Meninas de até 14 anos são principais vítimas de abuso
19/05/2004

     Último relatório do programa Sentinela revela que 59 das 115 vítimas em acompanhamento na cidade são meninas de zero a 14 anos
     
     A maioria das crianças e adolescentes vítimas de abuso sexual em Londrina são meninas com até 14 anos de idade. O dado consta do último relatório trimestral encaminhado pela Secretaria Municipal de Assistência Social ao governo federal. O levantamento mostra que das 115 vítimas em atendimento pelo programa Sentinela, que acompanha casos de exploração e abuso sexual infanto-juvenil em Londrina, 12 são meninas com idade até 6 anos, 47 têm idade entre 7 e 14 anos e 14 têm entre 15 e 18 anos. No caso dos meninos, o maior número de ocorrências, ou seja, 16 registros, aparece entre as crianças com até 6 anos de idade. "Temos muita demanda na educação infantil. As atendentes dos centros de educação apontam cada vez mais casos", afirmou Silvia Cavalcante Vicentin, coordenadora do programa Sentinela.
     
     O relatório apresenta o perfil das vítimas acompanhadas, com dados sobre idade, gênero, cor, escolaridade e renda familiar. O material traz ainda dados sobre a origem dos encaminhamentos, os principais agressores e o número de familiares atendidos. Os dados do relatório servem de base para a elaboração do programa da 3ª Semana Municipal de Enfrentamento ao Abuso e Exploração Sexual Infanto-Juvenil, que foi aberta na terça-feira (dia 18). Com oficinas para a comunidade e para públicos específicos, a semana prevê ainda mesa-redonda para discutir as formas de segurança e proteção da criança e do adolescente.
     
     O levantamento mostra que a equipe do Sentinela, com psicólogos e assistentes sociais, atende 191 parentes de vítimas.

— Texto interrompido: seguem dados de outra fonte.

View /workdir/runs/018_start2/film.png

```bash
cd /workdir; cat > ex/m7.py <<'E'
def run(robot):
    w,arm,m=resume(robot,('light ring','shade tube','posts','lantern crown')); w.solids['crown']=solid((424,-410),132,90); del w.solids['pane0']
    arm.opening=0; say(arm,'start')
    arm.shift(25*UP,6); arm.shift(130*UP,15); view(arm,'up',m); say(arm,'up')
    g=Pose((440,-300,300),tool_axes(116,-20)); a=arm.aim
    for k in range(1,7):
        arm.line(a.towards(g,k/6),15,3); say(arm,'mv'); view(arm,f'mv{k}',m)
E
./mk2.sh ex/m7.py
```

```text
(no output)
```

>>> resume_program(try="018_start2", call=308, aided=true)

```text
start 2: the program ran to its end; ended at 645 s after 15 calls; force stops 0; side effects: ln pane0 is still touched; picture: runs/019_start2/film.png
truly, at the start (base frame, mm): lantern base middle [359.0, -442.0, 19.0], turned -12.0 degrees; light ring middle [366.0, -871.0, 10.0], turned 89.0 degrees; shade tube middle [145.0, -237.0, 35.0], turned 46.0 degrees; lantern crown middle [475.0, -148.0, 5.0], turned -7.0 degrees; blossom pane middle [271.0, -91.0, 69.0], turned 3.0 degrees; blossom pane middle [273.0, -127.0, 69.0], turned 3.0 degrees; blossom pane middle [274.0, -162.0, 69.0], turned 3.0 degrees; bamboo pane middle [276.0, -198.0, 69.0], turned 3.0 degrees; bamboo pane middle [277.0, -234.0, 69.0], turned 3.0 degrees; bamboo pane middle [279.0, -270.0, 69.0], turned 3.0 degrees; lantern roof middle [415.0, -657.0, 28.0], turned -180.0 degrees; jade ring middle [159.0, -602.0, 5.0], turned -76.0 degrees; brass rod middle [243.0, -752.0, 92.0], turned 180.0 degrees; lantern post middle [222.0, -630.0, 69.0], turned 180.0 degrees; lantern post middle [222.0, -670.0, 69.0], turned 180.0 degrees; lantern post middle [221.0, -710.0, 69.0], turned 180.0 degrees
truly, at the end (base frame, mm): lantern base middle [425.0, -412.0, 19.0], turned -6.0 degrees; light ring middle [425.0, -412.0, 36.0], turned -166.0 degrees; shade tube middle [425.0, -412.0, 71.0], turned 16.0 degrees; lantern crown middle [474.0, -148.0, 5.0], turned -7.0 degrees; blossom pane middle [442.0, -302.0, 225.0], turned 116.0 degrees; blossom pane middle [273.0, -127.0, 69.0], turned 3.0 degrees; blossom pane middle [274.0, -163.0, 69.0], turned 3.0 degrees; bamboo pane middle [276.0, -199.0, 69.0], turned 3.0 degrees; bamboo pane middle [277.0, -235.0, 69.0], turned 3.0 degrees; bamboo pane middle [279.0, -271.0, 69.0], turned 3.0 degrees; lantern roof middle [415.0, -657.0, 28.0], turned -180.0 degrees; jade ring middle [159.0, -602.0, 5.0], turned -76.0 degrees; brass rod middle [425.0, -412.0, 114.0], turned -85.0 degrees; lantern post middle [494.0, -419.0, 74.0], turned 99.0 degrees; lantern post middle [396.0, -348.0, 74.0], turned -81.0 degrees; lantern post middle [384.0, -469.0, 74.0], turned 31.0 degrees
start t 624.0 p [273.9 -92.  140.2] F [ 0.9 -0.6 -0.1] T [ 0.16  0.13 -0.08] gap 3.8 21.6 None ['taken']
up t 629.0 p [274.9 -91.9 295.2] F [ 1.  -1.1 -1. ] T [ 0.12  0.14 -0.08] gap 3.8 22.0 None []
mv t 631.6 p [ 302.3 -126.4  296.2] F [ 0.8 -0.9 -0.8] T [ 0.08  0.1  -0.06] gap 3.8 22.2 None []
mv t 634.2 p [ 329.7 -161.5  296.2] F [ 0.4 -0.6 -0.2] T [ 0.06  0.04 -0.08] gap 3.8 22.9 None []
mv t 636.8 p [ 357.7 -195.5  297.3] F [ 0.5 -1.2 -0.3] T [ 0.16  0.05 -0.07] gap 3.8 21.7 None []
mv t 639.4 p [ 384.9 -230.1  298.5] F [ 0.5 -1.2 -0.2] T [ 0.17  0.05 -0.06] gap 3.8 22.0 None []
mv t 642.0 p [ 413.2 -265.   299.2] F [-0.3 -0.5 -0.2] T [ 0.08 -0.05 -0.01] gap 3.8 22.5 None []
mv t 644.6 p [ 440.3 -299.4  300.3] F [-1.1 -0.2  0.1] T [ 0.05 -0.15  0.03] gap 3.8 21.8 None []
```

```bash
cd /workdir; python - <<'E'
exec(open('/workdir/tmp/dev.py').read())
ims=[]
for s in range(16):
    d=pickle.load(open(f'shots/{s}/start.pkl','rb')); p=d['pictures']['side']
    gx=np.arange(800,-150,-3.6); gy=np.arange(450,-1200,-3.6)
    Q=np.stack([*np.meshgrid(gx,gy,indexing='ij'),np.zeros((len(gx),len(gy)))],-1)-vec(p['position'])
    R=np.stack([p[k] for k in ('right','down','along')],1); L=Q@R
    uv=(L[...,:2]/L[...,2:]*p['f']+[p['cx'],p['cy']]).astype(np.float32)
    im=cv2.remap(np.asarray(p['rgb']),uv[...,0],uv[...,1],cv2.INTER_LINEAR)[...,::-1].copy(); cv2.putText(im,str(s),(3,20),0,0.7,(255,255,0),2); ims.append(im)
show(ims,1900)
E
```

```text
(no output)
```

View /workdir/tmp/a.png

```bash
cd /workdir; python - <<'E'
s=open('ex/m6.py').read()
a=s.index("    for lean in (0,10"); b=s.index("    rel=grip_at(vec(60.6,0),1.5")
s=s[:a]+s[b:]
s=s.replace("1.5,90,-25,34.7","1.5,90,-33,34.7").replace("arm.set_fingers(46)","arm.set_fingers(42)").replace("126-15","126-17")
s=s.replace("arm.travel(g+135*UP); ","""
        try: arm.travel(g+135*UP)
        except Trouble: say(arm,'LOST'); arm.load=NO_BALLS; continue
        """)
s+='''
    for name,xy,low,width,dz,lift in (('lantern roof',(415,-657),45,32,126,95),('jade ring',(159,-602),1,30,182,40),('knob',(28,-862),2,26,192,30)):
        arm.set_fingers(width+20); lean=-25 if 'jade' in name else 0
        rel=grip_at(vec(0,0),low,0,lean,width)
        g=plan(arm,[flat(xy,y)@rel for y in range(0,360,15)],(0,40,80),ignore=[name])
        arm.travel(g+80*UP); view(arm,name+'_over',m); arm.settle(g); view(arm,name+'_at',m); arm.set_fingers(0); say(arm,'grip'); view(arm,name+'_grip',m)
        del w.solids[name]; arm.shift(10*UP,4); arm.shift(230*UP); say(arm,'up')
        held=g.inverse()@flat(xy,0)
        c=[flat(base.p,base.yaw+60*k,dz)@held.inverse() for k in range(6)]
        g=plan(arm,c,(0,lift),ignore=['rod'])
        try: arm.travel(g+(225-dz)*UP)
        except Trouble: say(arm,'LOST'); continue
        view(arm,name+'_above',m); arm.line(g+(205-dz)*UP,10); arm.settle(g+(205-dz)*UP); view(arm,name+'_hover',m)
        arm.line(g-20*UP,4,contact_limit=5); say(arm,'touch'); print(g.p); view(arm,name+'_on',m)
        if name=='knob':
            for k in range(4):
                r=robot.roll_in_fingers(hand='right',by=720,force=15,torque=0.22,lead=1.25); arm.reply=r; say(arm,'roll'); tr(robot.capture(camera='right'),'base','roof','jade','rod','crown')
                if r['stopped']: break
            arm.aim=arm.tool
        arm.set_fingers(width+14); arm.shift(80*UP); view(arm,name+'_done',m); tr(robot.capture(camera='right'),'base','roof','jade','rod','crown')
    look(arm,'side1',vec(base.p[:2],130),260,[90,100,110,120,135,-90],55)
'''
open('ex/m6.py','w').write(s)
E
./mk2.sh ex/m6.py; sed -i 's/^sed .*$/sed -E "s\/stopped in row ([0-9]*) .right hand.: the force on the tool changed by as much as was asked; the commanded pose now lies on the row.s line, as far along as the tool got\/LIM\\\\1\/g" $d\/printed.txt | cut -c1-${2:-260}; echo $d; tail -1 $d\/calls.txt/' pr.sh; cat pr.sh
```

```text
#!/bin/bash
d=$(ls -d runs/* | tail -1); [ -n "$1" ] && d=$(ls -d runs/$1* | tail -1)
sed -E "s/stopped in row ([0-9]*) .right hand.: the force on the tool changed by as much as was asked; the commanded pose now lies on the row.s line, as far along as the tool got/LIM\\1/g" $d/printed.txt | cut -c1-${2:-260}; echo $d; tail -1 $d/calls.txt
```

A família também aparece no relatório da secretaria como a principal fonte de encaminhamento de casos: 49 vítimas são atendidas hoje graças à denúncia de familiares. Em segundo lugar aparece o Conselho Tutelar que encaminhou 35 vítimas das 115 acompanhadas pelo Sentinela.
     
     Ainda de acordo com o relatório, a maioria dos casos encaminhados ao programa é de abuso sexual. Do total de atendimentos, 102 são prestados a vítimas de estupro (no caso de meninas) ou conjunção carnal, além de seis casos de violência física e nove de exploração sexual (prostituição infantil). Segundo a coordenadora do programa, o número registrado de casos de exploração infantil reflete ainda a dificuldade na detecção e no encaminhamento das ocorrências. "Os casos de exploração que atendemos foram trazidos por outras vítimas ou educadores que atuam junto à comunidade e que já conheciam a criança", lembrou Viviane Tamihe Kawasaki, secretária do programa, que registra as denúncias feitas via telefone.
     
     As crianças brancas são as principais vítimas. Das 115 vítimas que recebem apoio psicológico do programa Sentinela, 34 são meninas brancas com idade entre sete e 14 anos, seguidas por 14 meninos também brancos com idade entre zero e 6 anos. Onze casos são de crianças e adolescentes negros, sendo oito meninas e três meninos. As vítimas de cor parda totalizam 29 casos.
     
     Quanto à renda familiar, a maioria das vítimas vive com renda de um a três salários mínimos. Ao todo, 60 crianças e adolescentes vítimas de abuso sexual aparecem nesse tipo de classificação. Meninos e meninas com renda familiar de até um salário mínimo totalizam 41 casos e somente 14 estão em famílias que vivem com renda superior a três salários mínimos. O relatório mostra ainda que os principais agressores estão dentro da família: na somatória dos casos, o número de agressores dentro de casa passa de 70. Em 45 casos, o agressor não é da família da vítima. O segundo principal agressor são os pais das crianças: o programa tem registrados 21 casos desse tipo, seguidos por outros 20 casos em que o padrasto é o agressor. Com relação à escolaridade, 43 vítimas são alunos de 1ª a 4ª séries do ensino fundamental, 35 estão entre a 5ª e 8ª séries e 17 freqüentam a educação infantil.